Minggu, 10 Desember 2017

Orang Idealis Dilarang Membaca

Saya merenung pada kegagalan diri, bertanya-tanya entah pada siapa. Akhir zaman ini, banyak orang mengingatkan orang lain dengan caranya, mungkin tidak selalu menggunakan cara terbaik namun sering mereka katakan dengan “caranya”. Ada yang dengan emosi kemarahan, menggunakan kata kotor atau kata kasar, mengkritik di depan umum dengan nada keras dan menyinggung, sampai membuka aib orang lain, mengatakan alasannya demi untuk pembelajaran orang lain, lalu mereka melindungi caranya dengan pembelaan “ya ini caraku”, “ya biar ada dinamika”, “ini idealismeku”, dan lain-lain. Kalau kita tinjau kembali pada cara Rasulullah, yaitu tutur kata serta perbuatannya, beliau adalah pendakwah yang lembut. Tidak pernah berkata untuk menyakiti seseorang, menutupi aib saudaranya, menasihati orang dengan tidak kasar dan tidak mempermalukan di depan umum, tidak keras kepala, jika dakwahnya gagal maka beliau mengevaluasi diri sendiri bukannya orang lain, jika cara beliau dikritik maka beliau tidak akan mengkritik balik orang lain, melainkan menerima dan senantiasa memperbaiki caranya.

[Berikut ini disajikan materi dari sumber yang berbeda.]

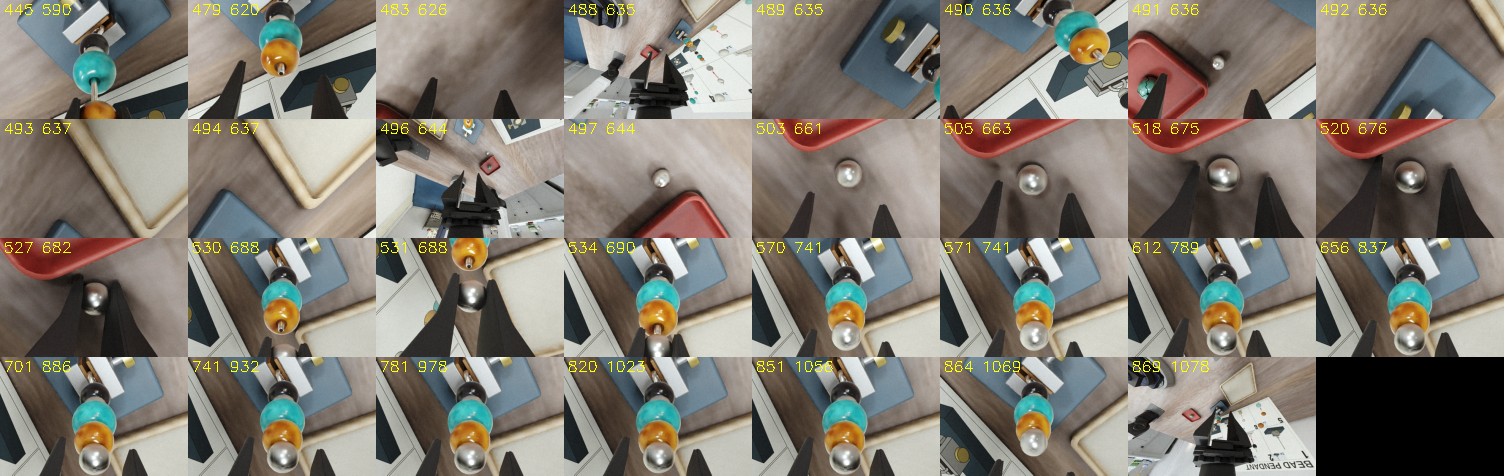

Bayangkan, orang termulia dengan cara terindah seperti itu saja, di zaman dahulu yang belum seperti sekarang, masih saja tidak sepenuhnya dakwah beliau diterima. Masih ada tentunya orang-orang yang tidak mengakui dan bahkan menolak secara terang-terangan. Jika melihat akhir zaman seperti sekarang, dimana pengikisan nilai-nilai luhur telah banyak terjadi, jika tidak mengikuti cara Rasulullah melainkan menggunakan cara yang keras, kasar, atau tidak lemah lembut, pertanyaannya apakah kemungkinan bisa lebih berhasil kalau kita ingin menyampaikan kebaikan itu? Ataukah memang kita sebenarnya sudah tahu jika terkadang cara kita kurang efektif, tetapi ada niat lain di situ yaitu hanya ingin memuaskan hasrat ego semata? Oh, saya harus berbenah diri. Saya juga tidak mengatakan diri saya orang baik, saya hanya senantiasa berusaha ingin menjadi lebih baik.